Some years later in England I heard another story about Charles' pilgrimage – or, rather, I was asked to confirm whether it had happened at all, and the story was that the Guardian had commented that some certain task may be too difficult for the British Bahá'ís, and Charles had instantly responded: "Bunkum (that's rubbish), Guardian, bunkum.
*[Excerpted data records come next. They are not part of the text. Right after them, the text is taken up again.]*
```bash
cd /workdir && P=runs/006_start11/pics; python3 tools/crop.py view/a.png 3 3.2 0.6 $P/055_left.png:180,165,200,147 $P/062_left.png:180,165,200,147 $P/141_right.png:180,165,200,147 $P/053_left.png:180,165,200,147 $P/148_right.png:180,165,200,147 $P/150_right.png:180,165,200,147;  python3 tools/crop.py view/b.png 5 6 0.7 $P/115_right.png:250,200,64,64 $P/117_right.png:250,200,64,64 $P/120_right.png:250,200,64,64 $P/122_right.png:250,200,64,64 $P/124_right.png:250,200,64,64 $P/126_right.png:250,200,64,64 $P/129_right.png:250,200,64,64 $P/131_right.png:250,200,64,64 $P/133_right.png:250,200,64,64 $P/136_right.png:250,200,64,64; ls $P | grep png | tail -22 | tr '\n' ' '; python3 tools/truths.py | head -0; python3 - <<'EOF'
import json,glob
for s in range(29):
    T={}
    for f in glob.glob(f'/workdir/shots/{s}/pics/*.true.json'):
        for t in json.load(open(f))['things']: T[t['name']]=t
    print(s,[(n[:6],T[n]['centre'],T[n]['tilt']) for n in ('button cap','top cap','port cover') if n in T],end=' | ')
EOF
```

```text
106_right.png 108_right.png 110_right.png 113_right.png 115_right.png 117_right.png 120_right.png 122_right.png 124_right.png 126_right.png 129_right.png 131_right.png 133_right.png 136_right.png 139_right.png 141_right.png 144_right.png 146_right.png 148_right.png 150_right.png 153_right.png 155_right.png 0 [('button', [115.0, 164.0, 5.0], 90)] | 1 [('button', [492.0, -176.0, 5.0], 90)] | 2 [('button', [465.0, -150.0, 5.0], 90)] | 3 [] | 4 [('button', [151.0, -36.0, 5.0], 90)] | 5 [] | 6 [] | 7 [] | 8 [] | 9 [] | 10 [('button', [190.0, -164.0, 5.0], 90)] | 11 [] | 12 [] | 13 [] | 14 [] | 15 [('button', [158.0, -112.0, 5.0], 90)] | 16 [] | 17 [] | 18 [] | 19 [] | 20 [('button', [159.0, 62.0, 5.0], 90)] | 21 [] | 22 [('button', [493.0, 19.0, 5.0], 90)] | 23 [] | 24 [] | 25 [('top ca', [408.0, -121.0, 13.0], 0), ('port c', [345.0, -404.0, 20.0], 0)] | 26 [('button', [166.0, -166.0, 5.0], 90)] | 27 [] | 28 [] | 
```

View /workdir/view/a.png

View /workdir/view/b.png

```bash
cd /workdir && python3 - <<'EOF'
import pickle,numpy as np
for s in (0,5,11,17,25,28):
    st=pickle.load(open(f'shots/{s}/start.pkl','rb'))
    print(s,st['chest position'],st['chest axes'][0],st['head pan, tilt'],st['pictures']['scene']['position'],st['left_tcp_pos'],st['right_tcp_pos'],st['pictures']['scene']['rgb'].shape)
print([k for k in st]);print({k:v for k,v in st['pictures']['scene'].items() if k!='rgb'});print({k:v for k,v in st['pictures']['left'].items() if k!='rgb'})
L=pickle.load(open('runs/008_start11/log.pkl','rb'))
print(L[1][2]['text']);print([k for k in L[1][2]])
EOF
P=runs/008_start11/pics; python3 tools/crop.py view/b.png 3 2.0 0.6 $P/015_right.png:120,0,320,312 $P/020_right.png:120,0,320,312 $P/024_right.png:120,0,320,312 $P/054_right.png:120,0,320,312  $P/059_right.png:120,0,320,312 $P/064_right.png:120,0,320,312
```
They will do whatever you ask of them." I could not confirm it, as it did not happen while I was with him, but I assured the person that it was well in keeping with what I had heard from Charles, and I could see him saying just that.
Speaking of the Guardian's sense of humour, it was very subtle and one incidence I remember was when he was speaking of the goals that had been opened and how some of the pioneers had been forced to leave their pioneering posts after a very short period, and he commented that this was a case of a goal "regaining its virginity – something that was not usually possible, it could only happen in the Faith" – and he said it so quickly and moved on, that it seemed to have gone past the others at the table, though I could see a glimmer of a smile on his face as he said it – and later that evening it came up in discussion, as others had caught it and felt the same way, and Rúhíyyih Khánum assured us that it was typical of his humour.